Tomás Saraceno

Labor Tómas Saraceno, Foto: Achim Kukulies, © Tomás Saraceno
 

16. September 2011 bis Dezember 2012
K20 GRABBEPLATZ

Die "realisierbaren Utopien" von Tomás Saraceno (*1973 in San Miguel de Tucumán, Argentinien) trotzen herkömmlichen Vorstellungen von Raum, Zeit und Schwerkraft. Ab Februar 2012 zeigt er seine neueste Arbeit im K21 Ständehaus. In unserem Labor, dem Ausstellungsraum der Abteilung Bildung, gibt der Künstler im Vorfeld der Ausstellung Einblicke in seinen Gedankenkosmos und den komplexen Entstehungsprozess seiner neuen Düsseldorfer Arbeit.

Seit Jahren kreist das künstlerische Schaffen von Tomás Saraceno um die Verwirklichung so genannter Cloud Cities – schwebender Zellen, die sich wie Wolken zu immer neuen Strukturen formieren und ein alternatives, nachhaltiges Lebensumfeld jenseits territorialer Beschränkungen bieten sollen. Mit multidisziplinären Methoden möchte Saraceno neue Möglichkeiten aufzeigen, unser Leben zu gestalten. Seine Arbeiten laden ein, in Interaktion mit ihnen zu treten und andere Wege der Kommunikation, des sozialen Verhaltens und der Wahrnehmung zu erkunden.

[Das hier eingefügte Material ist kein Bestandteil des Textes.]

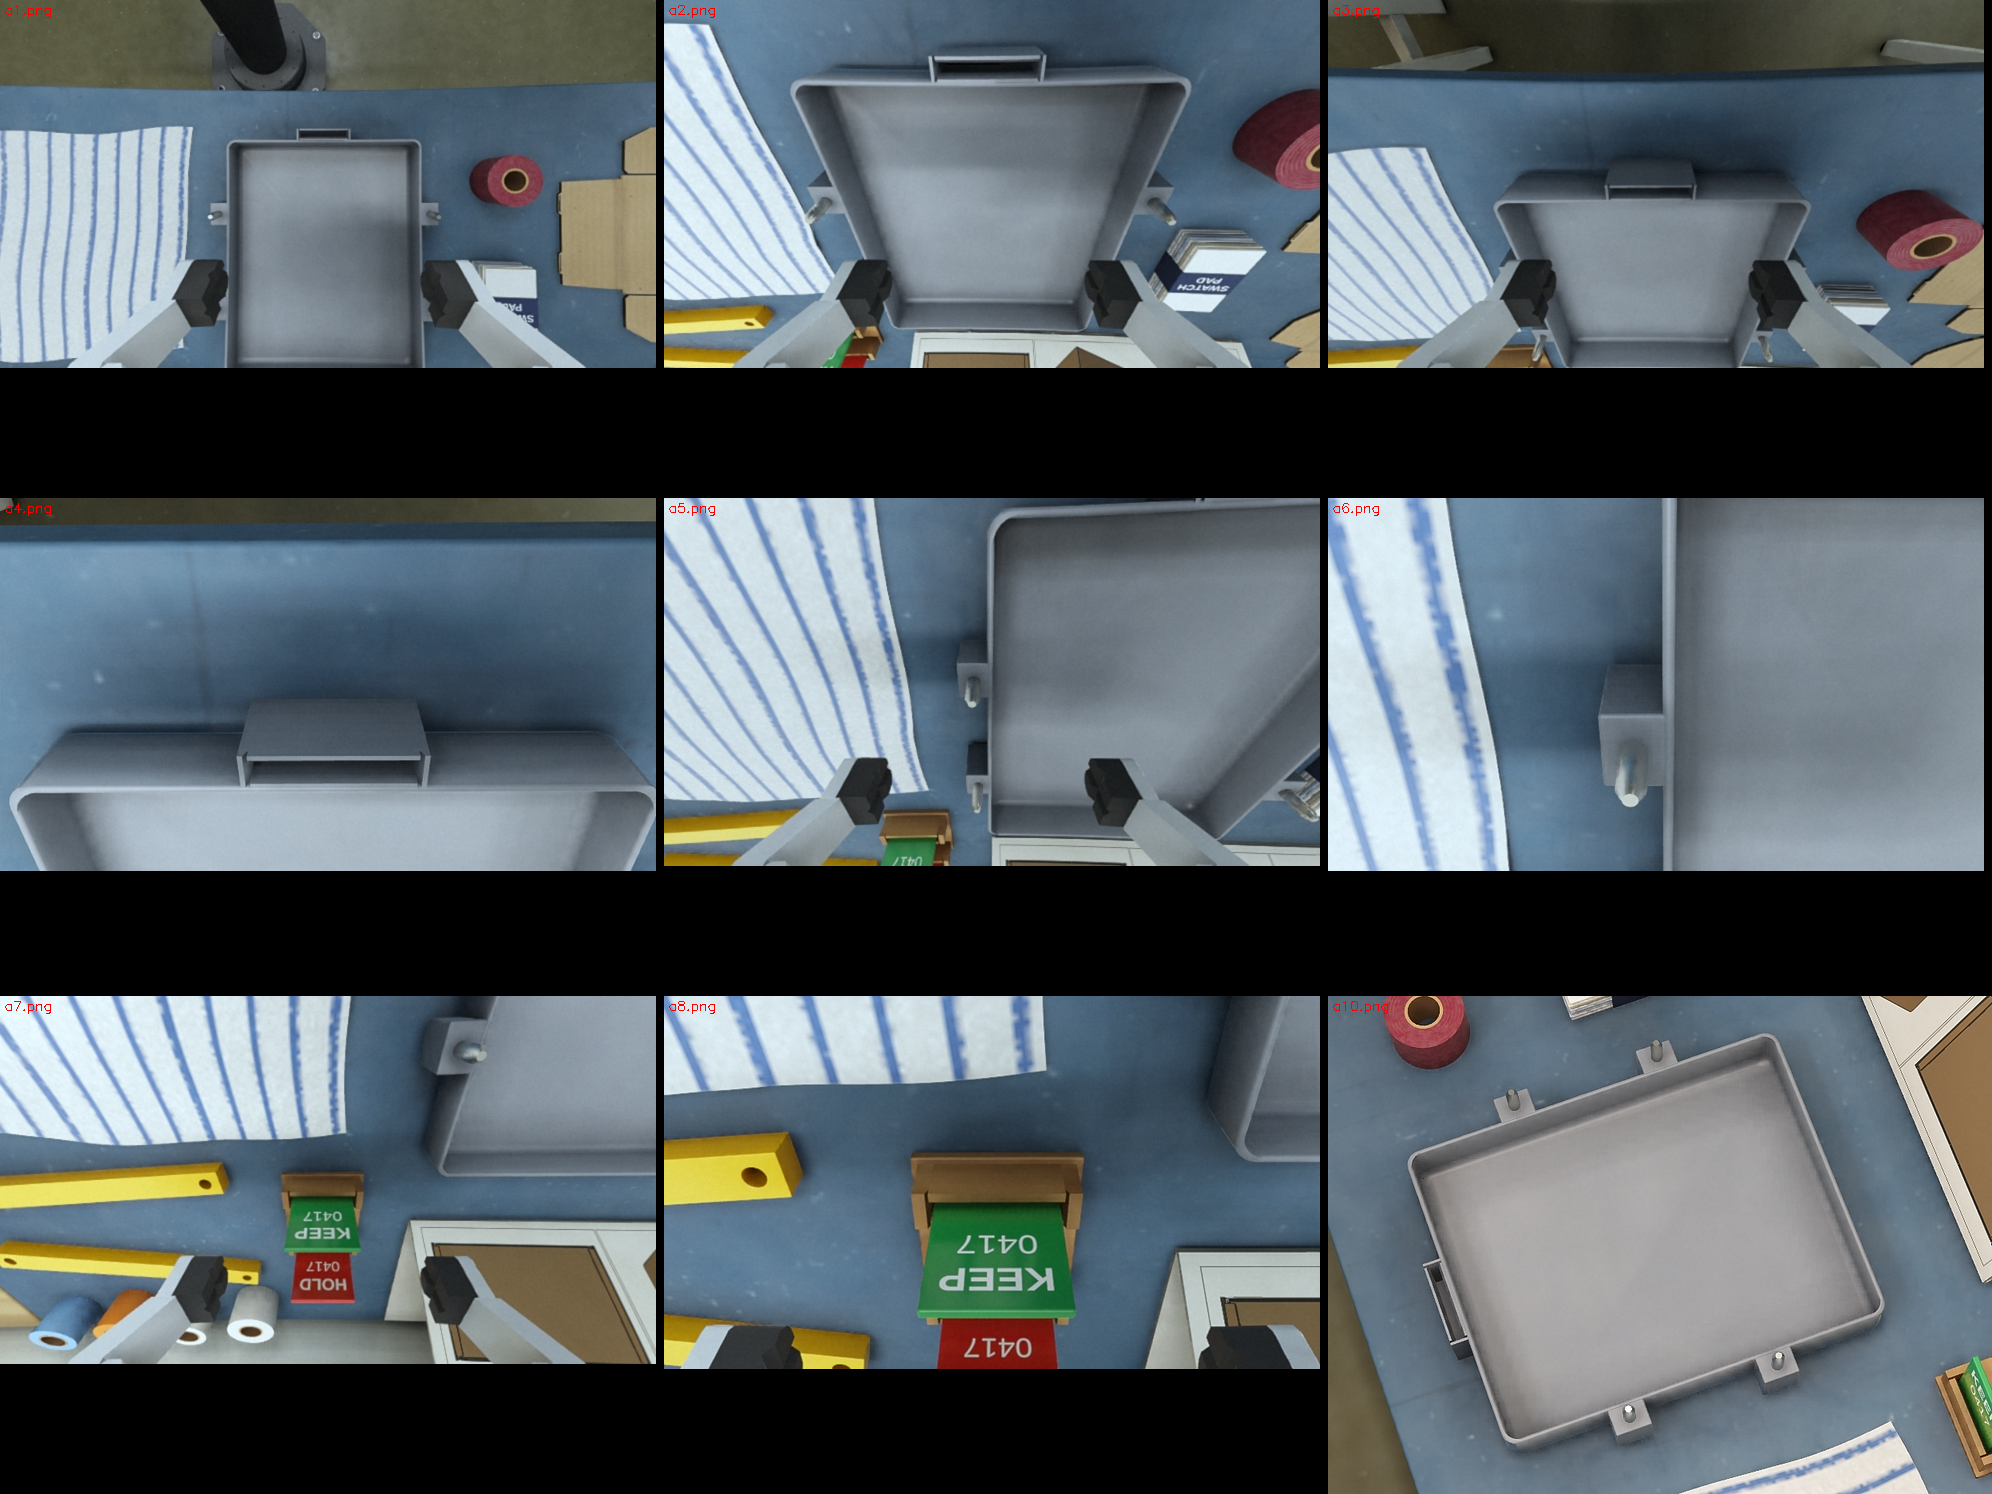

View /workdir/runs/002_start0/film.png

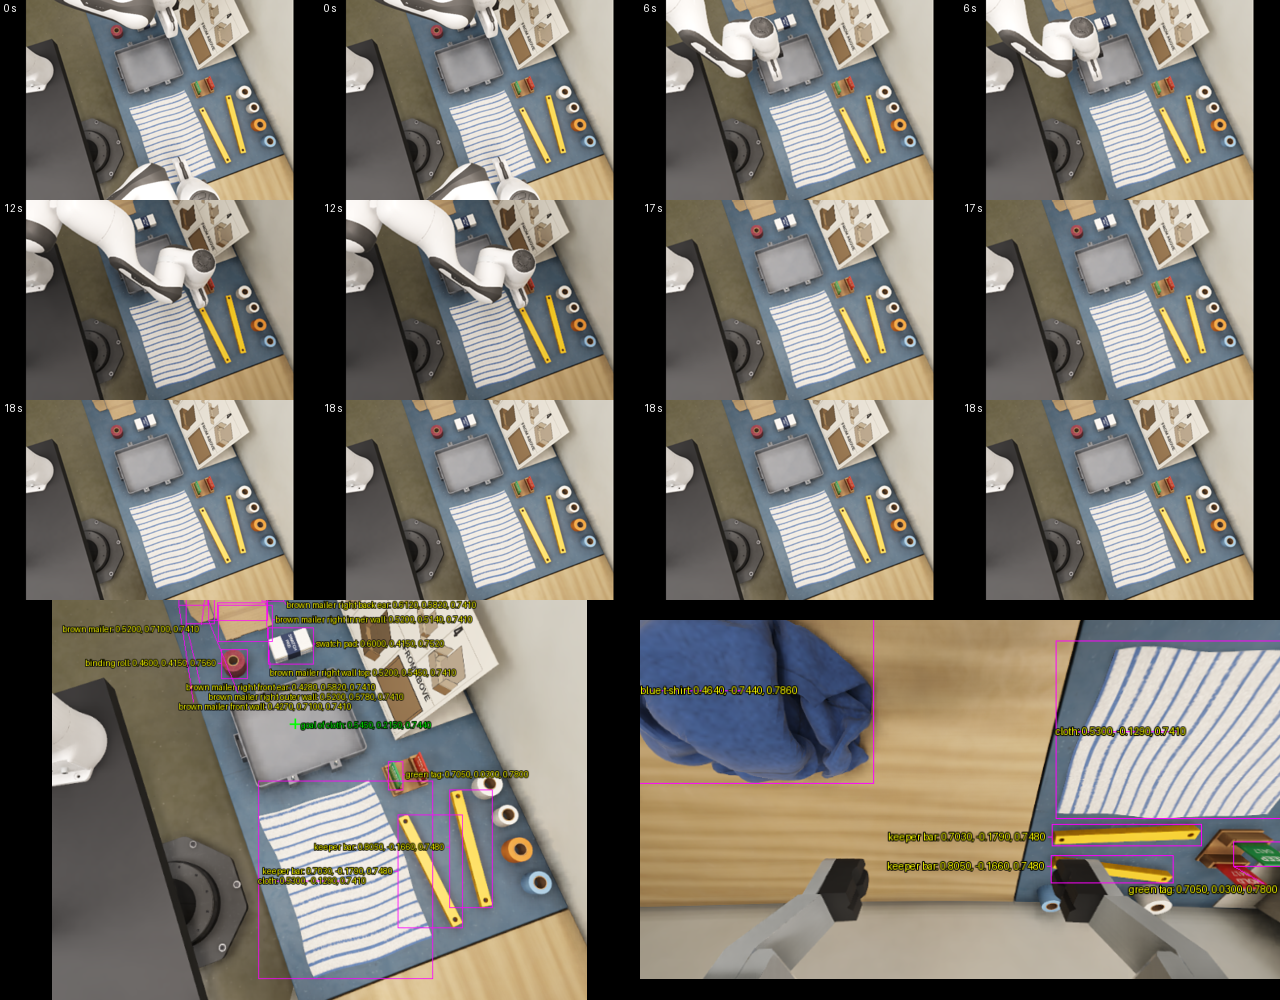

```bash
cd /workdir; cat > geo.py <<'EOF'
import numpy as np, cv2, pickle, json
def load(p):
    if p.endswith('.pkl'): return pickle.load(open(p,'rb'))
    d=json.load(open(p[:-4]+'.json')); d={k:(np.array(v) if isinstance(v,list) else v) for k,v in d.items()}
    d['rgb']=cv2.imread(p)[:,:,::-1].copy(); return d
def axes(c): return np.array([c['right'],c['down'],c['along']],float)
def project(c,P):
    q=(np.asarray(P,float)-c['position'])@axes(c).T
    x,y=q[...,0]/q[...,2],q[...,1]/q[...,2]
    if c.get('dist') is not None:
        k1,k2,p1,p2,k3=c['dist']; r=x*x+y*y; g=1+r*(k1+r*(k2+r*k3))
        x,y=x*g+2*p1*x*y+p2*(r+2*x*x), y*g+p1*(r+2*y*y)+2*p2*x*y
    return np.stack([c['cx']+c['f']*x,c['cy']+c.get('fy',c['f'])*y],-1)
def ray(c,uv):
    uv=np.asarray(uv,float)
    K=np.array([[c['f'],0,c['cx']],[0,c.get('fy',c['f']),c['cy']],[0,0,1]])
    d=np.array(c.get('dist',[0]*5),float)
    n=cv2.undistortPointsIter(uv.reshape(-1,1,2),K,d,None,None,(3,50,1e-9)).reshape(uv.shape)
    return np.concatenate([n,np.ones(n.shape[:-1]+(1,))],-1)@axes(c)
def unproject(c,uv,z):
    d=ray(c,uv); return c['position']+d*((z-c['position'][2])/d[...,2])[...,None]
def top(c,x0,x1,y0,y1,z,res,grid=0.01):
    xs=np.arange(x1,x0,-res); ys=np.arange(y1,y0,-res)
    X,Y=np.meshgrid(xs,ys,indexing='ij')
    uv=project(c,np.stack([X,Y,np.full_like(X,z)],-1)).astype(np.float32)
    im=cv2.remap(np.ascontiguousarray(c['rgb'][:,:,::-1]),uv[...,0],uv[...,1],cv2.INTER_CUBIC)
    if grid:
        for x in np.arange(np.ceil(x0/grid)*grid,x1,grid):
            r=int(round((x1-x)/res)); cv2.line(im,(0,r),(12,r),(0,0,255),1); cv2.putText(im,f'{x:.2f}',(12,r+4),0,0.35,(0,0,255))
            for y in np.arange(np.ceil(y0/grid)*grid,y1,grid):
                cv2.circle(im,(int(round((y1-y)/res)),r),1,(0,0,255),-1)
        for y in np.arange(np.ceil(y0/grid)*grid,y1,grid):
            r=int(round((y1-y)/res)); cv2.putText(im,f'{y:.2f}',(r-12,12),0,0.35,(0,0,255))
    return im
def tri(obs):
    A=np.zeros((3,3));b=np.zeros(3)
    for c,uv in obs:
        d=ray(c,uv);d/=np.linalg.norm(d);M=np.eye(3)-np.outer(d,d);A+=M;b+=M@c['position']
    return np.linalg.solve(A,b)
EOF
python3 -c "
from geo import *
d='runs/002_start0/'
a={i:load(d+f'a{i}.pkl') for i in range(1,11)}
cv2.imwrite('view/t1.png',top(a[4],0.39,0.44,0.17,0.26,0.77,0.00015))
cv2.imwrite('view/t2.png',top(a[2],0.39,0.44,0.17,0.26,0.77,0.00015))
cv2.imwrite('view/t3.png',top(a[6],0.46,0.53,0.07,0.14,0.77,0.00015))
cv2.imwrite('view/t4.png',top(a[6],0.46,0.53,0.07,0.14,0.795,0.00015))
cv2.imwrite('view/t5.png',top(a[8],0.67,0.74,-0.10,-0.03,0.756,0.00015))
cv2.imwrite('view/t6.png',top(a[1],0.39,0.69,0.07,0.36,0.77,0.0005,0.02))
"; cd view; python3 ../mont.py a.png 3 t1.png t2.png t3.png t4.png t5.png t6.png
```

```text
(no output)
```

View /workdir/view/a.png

Als Vorbild für seine fliegenden Zellstädte dienen Tomás Saraceno meist natürliche Phänomene wie die Struktur von Seifenblasen. Sie sind leicht, existieren als Einzelne, können sich jedoch auch mit beliebig vielen anderen verbinden. Eine Seifenblase schließt bei minimaler Oberfläche ein Maximum an Luftvolumen ein. Treffen zwei gleichgroße Seifenblasen aufeinander, nehmen sie wiederum die Form mit der geringsten Oberfläche an. Geometrisch lässt sich dieses Gebilde am besten durch die Verbindung zweier Polyeder (ein Tetrakaidecahedron und ein unregelmäßiges Dodecahedron) darstellen – der so genannten Weaire-Phelan-Struktur.

Tomás Saracenos Installation in orbit ist als begehbares Netz geplant, das den Lichthof von K21 überspannt. Fasziniert von der enormen Belastbarkeit von Spinnennetzen erforschte der Künstler am Architekturmodell des Ständehauses, zu welch innovativen Lösungen verschiedene Spinnenarten gelangen. Besonders inspirierend für Saraceno sind die architektonischen Meisterleistungen, die Opuntien-, Haubennetz- und Baldachinspinnen mit ihren dreidimensionalen Netzen vollbringen.

Tomás Saraceno, der ursprünglich Architektur studierte, arbeitet vorzugsweise im Team. Im Austausch mit Experten etwa aus der Spinnenforschung, der Astrophysik, der Sozialwissenschaft und des Ingenieurwesens findet er neue Lösungsansätze für die Verwirklichung seiner Arbeiten. Sein Labor-Projekt knüpft an dieses Prinzip von Interaktion und Teamarbeit an: Hier sind die Besucher eingeladen, eigene Wolkenmodule zu bauen und diese an die bereits vorhandenen Strukturen anzusetzen. So wird im Laufe der Ausstellung eine Wolkenstadt entstehen, deren Form die Beteiligten maßgeblich mitbestimmen.